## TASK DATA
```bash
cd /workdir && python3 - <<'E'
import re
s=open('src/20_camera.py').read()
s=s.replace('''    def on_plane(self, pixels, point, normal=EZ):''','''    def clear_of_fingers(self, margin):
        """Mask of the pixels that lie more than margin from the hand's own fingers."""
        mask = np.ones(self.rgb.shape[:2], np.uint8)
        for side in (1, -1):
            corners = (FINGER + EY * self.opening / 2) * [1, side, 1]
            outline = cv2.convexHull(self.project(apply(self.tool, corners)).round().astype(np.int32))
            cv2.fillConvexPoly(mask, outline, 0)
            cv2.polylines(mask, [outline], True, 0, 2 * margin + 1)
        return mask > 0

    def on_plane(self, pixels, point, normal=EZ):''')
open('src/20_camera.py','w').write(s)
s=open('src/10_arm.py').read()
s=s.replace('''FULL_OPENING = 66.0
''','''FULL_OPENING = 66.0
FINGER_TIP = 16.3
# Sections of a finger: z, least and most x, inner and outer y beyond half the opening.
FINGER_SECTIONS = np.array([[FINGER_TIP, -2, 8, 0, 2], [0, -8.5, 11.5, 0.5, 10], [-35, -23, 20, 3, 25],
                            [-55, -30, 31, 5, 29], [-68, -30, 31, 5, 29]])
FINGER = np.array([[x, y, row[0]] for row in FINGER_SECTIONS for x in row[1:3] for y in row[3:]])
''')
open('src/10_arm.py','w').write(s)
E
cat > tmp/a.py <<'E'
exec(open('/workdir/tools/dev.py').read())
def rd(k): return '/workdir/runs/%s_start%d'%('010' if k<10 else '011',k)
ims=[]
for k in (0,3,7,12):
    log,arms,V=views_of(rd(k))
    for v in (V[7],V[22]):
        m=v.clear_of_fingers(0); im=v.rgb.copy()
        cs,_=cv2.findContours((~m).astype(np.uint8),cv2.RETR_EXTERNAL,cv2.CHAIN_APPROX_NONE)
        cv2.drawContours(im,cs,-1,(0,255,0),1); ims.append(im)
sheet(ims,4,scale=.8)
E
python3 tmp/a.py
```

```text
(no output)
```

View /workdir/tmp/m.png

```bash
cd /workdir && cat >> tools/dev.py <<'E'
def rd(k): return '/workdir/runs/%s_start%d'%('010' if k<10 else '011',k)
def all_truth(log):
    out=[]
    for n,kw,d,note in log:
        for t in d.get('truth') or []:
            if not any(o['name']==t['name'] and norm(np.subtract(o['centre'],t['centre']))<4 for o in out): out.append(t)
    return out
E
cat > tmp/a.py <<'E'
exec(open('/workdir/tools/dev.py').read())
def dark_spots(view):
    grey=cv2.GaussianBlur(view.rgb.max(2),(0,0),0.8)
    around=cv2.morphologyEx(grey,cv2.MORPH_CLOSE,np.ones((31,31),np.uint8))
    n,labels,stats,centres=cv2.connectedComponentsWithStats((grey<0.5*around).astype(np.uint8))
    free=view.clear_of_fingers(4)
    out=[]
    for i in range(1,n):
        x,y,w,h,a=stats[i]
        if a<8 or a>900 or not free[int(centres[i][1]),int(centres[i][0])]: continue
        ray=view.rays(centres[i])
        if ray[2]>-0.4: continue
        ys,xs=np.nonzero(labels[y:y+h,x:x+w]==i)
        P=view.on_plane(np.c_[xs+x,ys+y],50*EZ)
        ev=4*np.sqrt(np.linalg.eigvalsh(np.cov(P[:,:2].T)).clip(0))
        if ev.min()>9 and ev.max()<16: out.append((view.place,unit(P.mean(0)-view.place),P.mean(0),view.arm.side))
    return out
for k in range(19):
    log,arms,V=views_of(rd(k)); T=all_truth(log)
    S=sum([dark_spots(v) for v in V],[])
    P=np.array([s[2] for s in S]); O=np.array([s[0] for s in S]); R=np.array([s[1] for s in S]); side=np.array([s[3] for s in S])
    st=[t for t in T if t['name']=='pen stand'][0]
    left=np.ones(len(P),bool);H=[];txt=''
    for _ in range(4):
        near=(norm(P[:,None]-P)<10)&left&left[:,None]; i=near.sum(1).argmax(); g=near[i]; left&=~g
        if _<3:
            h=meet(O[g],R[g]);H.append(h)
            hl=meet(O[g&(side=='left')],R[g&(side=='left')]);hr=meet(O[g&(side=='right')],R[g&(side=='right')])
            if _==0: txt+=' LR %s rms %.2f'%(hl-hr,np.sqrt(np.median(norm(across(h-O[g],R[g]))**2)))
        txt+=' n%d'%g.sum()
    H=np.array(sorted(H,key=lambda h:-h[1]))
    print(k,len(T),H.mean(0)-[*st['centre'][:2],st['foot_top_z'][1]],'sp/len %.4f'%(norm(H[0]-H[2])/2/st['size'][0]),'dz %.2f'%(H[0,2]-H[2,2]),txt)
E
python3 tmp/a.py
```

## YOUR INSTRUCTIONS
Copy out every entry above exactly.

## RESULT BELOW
```bash
cd /workdir && python3 - <<'E'
import re
s=open('src/20_camera.py').read()
s=s.replace('''    def on_plane(self, pixels, point, normal=EZ):''','''    def clear_of_fingers(self, margin):
        """Mask of the pixels that lie more than margin from the hand's own fingers."""
        mask = np.ones(self.rgb.shape[:2], np.uint8)
        for side in (1, -1):
            corners = (FINGER + EY * self.opening / 2) * [1, side, 1]
            outline = cv2.convexHull(self.project(apply(self.tool, corners)).round().astype(np.int32))
            cv2.fillConvexPoly(mask, outline, 0)
            cv2.polylines(mask, [outline], True, 0, 2 * margin + 1)
        return mask > 0

    def on_plane(self, pixels, point, normal=EZ):''')
open('src/20_camera.py','w').write(s)
s=open('src/10_arm.py').read()
s=s.replace('''FULL_OPENING = 66.0
''','''FULL_OPENING = 66.0
FINGER_TIP = 16.3
# Sections of a finger: z, least and most x, inner and outer y beyond half the opening.
FINGER_SECTIONS = np.array([[FINGER_TIP, -2, 8, 0, 2], [0, -8.5, 11.5, 0.5, 10], [-35, -23, 20, 3, 25],
                            [-55, -30, 31, 5, 29], [-68, -30, 31, 5, 29]])
FINGER = np.array([[x, y, row[0]] for row in FINGER_SECTIONS for x in row[1:3] for y in row[3:]])
''')
open('src/10_arm.py','w').write(s)
E
cat > tmp/a.py <<'E'
exec(open('/workdir/tools/dev.py').read())
def rd(k): return '/workdir/runs/%s_start%d'%('010' if k<10 else '011',k)
ims=[]
for k in (0,3,7,12):
    log,arms,V=views_of(rd(k))
    for v in (V[7],V[22]):
        m=v.clear_of_fingers(0); im=v.rgb.copy()
        cs,_=cv2.findContours((~m).astype(np.uint8),cv2.RETR_EXTERNAL,cv2.CHAIN_APPROX_NONE)
        cv2.drawContours(im,cs,-1,(0,255,0),1); ims.append(im)
sheet(ims,4,scale=.8)
E
python3 tmp/a.py
```

```text
(no output)
```

View /workdir/tmp/m.png

```bash
cd /workdir && cat >> tools/dev.py <<'E'
def rd(k): return '/workdir/runs/%s_start%d'%('010' if k<10 else '011',k)
def all_truth(log):
    out=[]
    for n,kw,d,note in log:
        for t in d.get('truth') or []:
            if not any(o['name']==t['name'] and norm(np.subtract(o['centre'],t['centre']))<4 for o in out): out.append(t)
    return out
E
cat > tmp/a.py <<'E'
exec(open('/workdir/tools/dev.py').read())
def dark_spots(view):
    grey=cv2.GaussianBlur(view.rgb.max(2),(0,0),0.8)
    around=cv2.morphologyEx(grey,cv2.MORPH_CLOSE,np.ones((31,31),np.uint8))
    n,labels,stats,centres=cv2.connectedComponentsWithStats((grey<0.5*around).astype(np.uint8))
    free=view.clear_of_fingers(4)
    out=[]
    for i in range(1,n):
        x,y,w,h,a=stats[i]
        if a<8 or a>900 or not free[int(centres[i][1]),int(centres[i][0])]: continue
        ray=view.rays(centres[i])
        if ray[2]>-0.4: continue
        ys,xs=np.nonzero(labels[y:y+h,x:x+w]==i)
        P=view.on_plane(np.c_[xs+x,ys+y],50*EZ)
        ev=4*np.sqrt(np.linalg.eigvalsh(np.cov(P[:,:2].T)).clip(0))
        if ev.min()>9 and ev.max()<16: out.append((view.place,unit(P.mean(0)-view.place),P.mean(0),view.arm.side))
    return out
for k in range(19):
    log,arms,V=views_of(rd(k)); T=all_truth(log)
    S=sum([dark_spots(v) for v in V],[])
    P=np.array([s[2] for s in S]); O=np.array([s[0] for s in S]); R=np.array([s[1] for s in S]); side=np.array([s[3] for s in S])
    st=[t for t in T if t['name']=='pen stand'][0]
    left=np.ones(len(P),bool);H=[];txt=''
    for _ in range(4):
        near=(norm(P[:,None]-P)<10)&left&left[:,None]; i=near.sum(1).argmax(); g=near[i]; left&=~g
        if _<3:
            h=meet(O[g],R[g]);H.append(h)
            hl=meet(O[g&(side=='left')],R[g&(side=='left')]);hr=meet(O[g&(side=='right')],R[g&(side=='right')])
            if _==0: txt+=' LR %s rms %.2f'%(hl-hr,np.sqrt(np.median(norm(across(h-O[g],R[g]))**2)))
        txt+=' n%d'%g.sum()
    H=np.array(sorted(H,key=lambda h:-h[1]))
    print(k,len(T),H.mean(0)-[*st['centre'][:2],st['foot_top_z'][1]],'sp/len %.4f'%(norm(H[0]-H[2])/2/st['size'][0]),'dz %.2f'%(H[0,2]-H[2,2]),txt)
E
python3 tmp/a.py
```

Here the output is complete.